Much of my research has focused around cinder cone volcanoes - I have studied their storage and eruptive processes, have exploited their mafic magmas to study mantle processes, and worked with a number of Middlebury College students to study their eruptive behavior. As a continuation of my work, my colleague, Dr. Megan Newcombe (University of Maryland) and I have received NSF funding for our proposed work titled, “How variable is magma decompression rate during a single eruption?” This funded project will allow us to explore the connections between ascent rate and explosivity of mafic arc magmas through a case study of the eruption of Cinder Cone. At present, WWU undergraduate students Amanda Florea and Shae Fairchild are both focusing their independent research projects on determining magmatic ascent process and rates through bubble size distribution analyses.
Mafic magma storage and evolution
Much of my research with Middlebury College geology students focused on cinder cone magmatism in the southern Cascades – specifically, utilizing the major and trace element composition of olivine and pyroxene to determine pre-eruptive storage, evolution, and ascent timescales.

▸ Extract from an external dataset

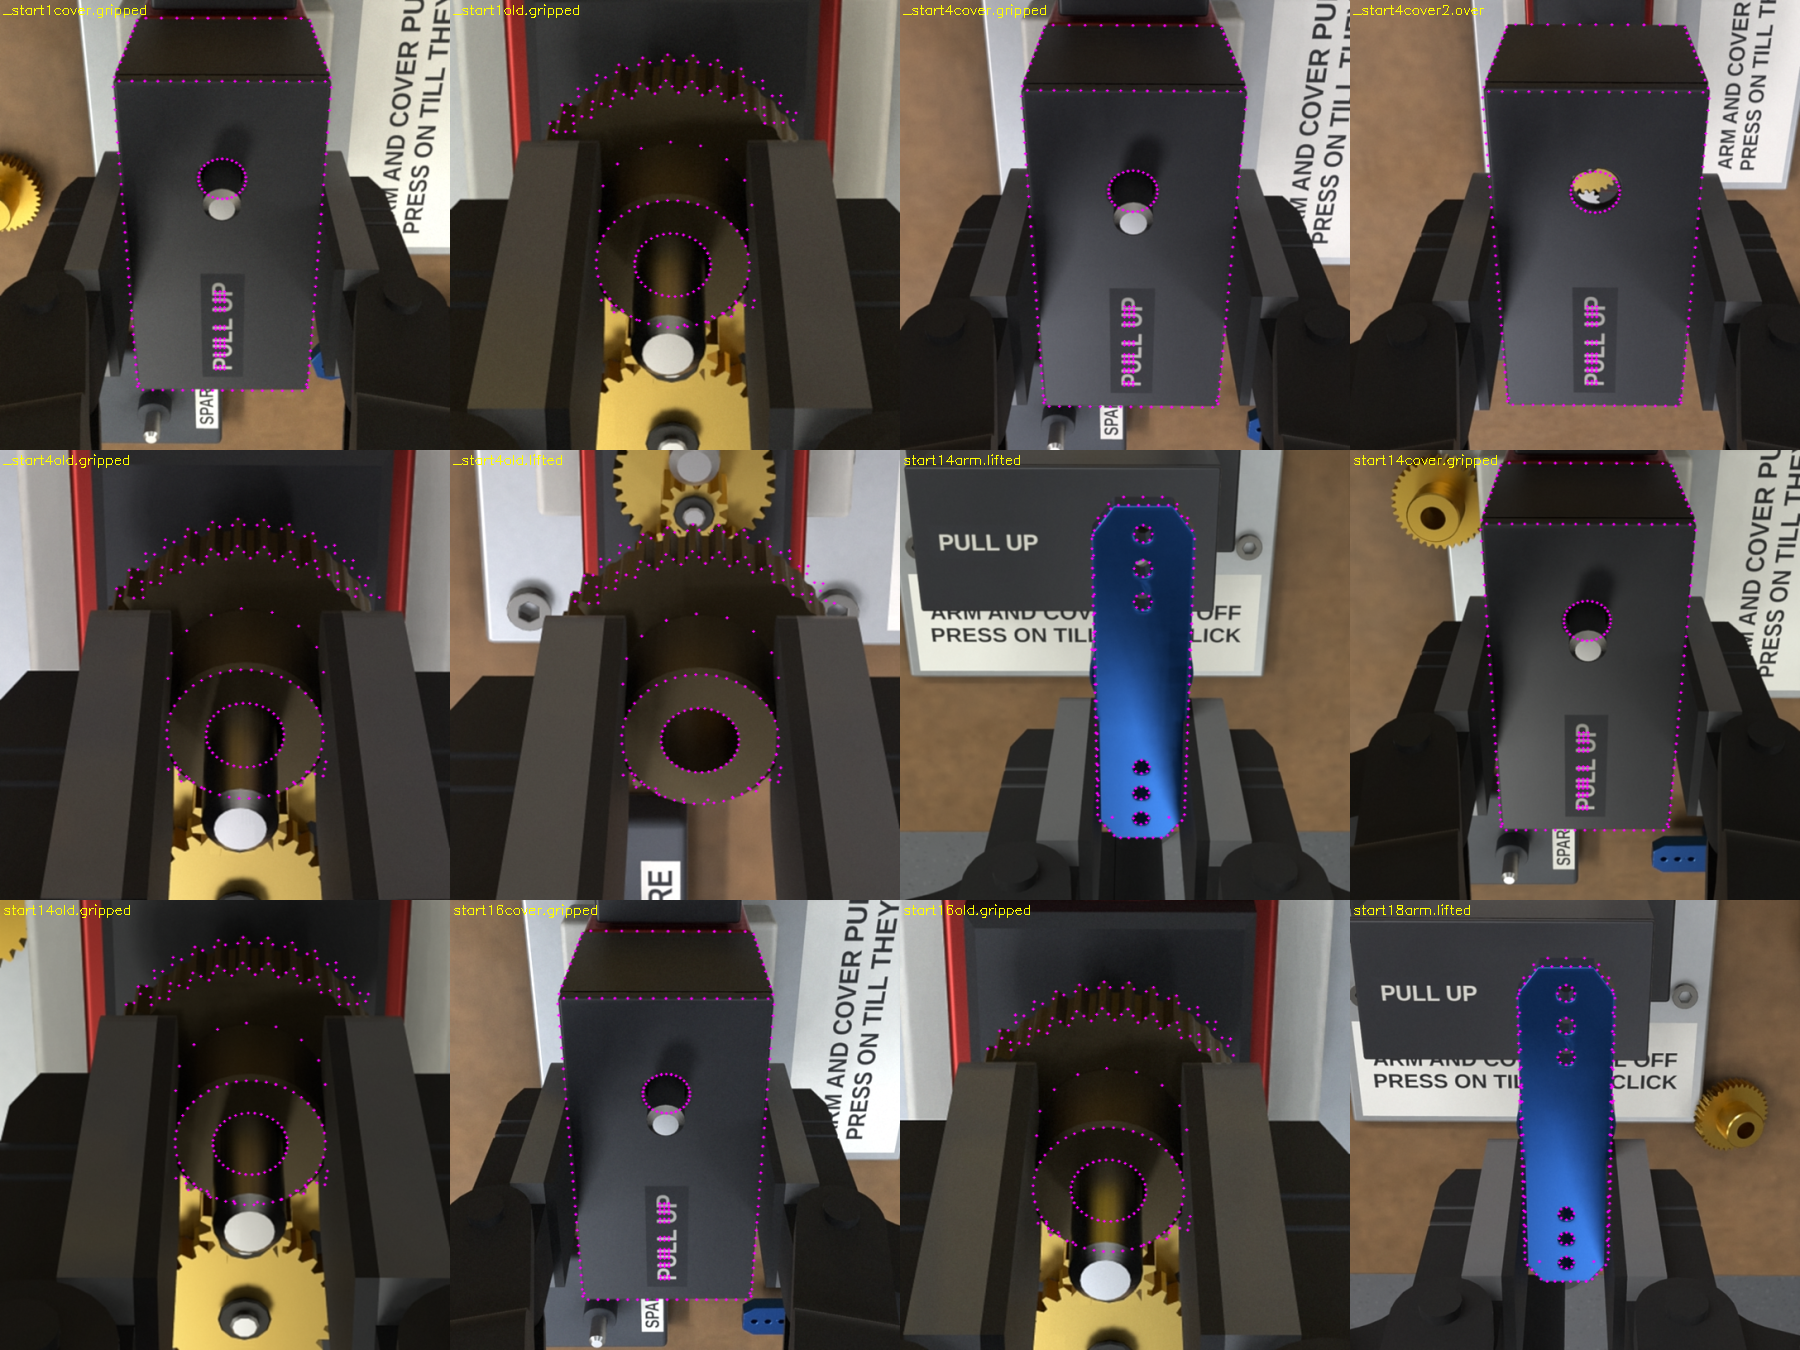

The combined thesis research of Sophie Leiter, who utilzied petrography, bulk geochemistry, and geobarometric techniques, and Andrew Hollyday, who collected core-rim trace element data (SEM and LA-ICP-MS) and performed trace element diffusion modeling, was recently published in the journal Contributions to Mineralogy and Petrology. Their work was combined to infer the magmatic evolution and storage depths of CPX-bearing cinder cone magmas, estimate ascent rates, and interrogate the potential for TE diffusion modelling in CPX.
Volatile recycling in the Cascade Arc
In subduction zones, the mantle is thought to be fluxed by fluids and/or melts derived from the downgoing plate, which lower the mantle solidus, producing melts that rise through the continental crust and form arc volcanoes. However, beneath the Cascade Arc subducts some of the youngest, and consequently warmest oceanic crust globally, raising questions about the role of slab dehydration and melting and melt production in the mantle wedge. To address this, I have focused much of my work on utilizing the compositions of olivine-hosted melt inclusions from primitive basalts in the Lassen Region (southermost active segment) of the Cascade Arc. By measuring the volatile (H2O, CO2, Cl, S, and F), major element, trace element, and stable isotopes (δD, δ11B, and δ18O) compositions of these melt inclusions, we hope to better understand the processes that govern how magma forms beneath the Cascades.